Boulouloum et Guiliguili, L’intégrale (tome 2) - 1982-2008
de Raoul Cauvin et Mazel
Dupuis 2016 /  28 €- 183.4  ffr. / 352 pages
ISBN : 978-2-800158907
FORMAT : 21,2x29,2 cm

La jungle en folie

En 1983, Boulouloum végète, et les auteurs parviennent à convaincre l'éditeur de faire la toilette de la série. En fait de coup de jeune, il s'agit surtout de rebaptiser les héros et de partir à la conquête d'un lectorat plus mûr. Boulouloum et Guiliguili deviendra donc Les Jungles perdues à partir des Aventuriers de la préhistoire.

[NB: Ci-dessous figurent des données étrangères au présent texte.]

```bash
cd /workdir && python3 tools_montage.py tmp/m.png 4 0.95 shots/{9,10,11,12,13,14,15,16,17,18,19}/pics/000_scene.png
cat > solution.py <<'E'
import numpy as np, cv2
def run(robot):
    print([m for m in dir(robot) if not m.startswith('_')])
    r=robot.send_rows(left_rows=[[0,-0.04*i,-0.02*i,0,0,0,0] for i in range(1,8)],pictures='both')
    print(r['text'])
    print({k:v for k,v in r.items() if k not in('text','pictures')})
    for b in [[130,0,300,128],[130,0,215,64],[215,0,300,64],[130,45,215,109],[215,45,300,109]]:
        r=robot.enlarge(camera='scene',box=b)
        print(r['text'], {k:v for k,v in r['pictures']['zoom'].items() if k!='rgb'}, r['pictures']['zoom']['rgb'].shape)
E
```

Il ne s'agit pas seulement d'un changement de titre. L'identité de la série dévie au passage de plus en plus, ce qui a perdu une partie des lecteurs de l'époque. Cette erreur commerciale semble encore donner des regrets aux protagonistes ; pourtant, les aventures des Jungles Perdues sont particulièrement fascinantes, et relire cette évolution album après album est un des grands charmes de cette intégrale.
On y voit les hésitations de Mazel, prêt à expérimenter des techniques graphiques le temps d'un court récit, mais transformant aussi progressivement sa patte vers plus de réalisme. Boulouloum/Kaloum s'allonge, grandit ; il prend de plus en plus figure humaine, tandis que les animaux s'éloignent du modèle disneyen pour conquérir une dimension plus naturaliste. Les planches fourmillent alors de cases superbes, montrant non seulement la jungle dans sa diversité féroce, mais aussi des décors variés et inattendus : montagnes désolées, animaux préhistoriques ou fond de l'océan... Le dessinateur s'adonne aussi à des recherches de matière : il joue sur l'ombre, les hachures. S'oblige à plus de rigueur dans les mouvements. Enfin, il accentue ses compositions, en s'appuyant sur les gros plans pour travailler le dynamisme.

Cauvin, de son côté, cherchait déjà à renouveler le scénario depuis les derniers épisodes du recueil précédent : il avait rapidement ajouté au casting des personnages féminins, dont la petite Pin-Up, et remplace maintenant pour de bon les deux chasseurs idiots des premiers gags par une bande de fripouilles plus fournie, malhonnêtes mais plutôt sympathique, et qu'on prend plaisir à retrouver à chaque épisode. Sous la bannière des Jungles perdues, ces aventures, un brin plus subtiles et moins linéaires, vont carrément basculer dans le fantastique. Les personnages découvriront successivement un monde perdu peuplé d'hommes-singes et de dinosaures, des armures diaboliques digne d'Italo Calvino et carrément un centre Beaubourg au milieu de la jungle ! On s'éloigne bien de l'univers d'origine, où les indigènes étaient innombrables et les explorateurs généreux. C'est l'occasion pour Mazel de dessiner des images fortes, surprenantes, dont les couvertures des Jungles perdues reproduisent les meilleurs exemples. Chaque nouvel album réserve son lot se surprises jusqu'à l'interruption forcée de la série, en 1988.

Aujourd'hui, alors que Tarzan ne parvient pas à se renouveler au cinéma, il est agréable de retrouver la fraîcheur d'une jungle innocente et farfelue, qu'elle soit prosaïque ou fantastique. Une Afrique menaçante, pleine de mystères, mais accueillante comme une grande cour de récréation.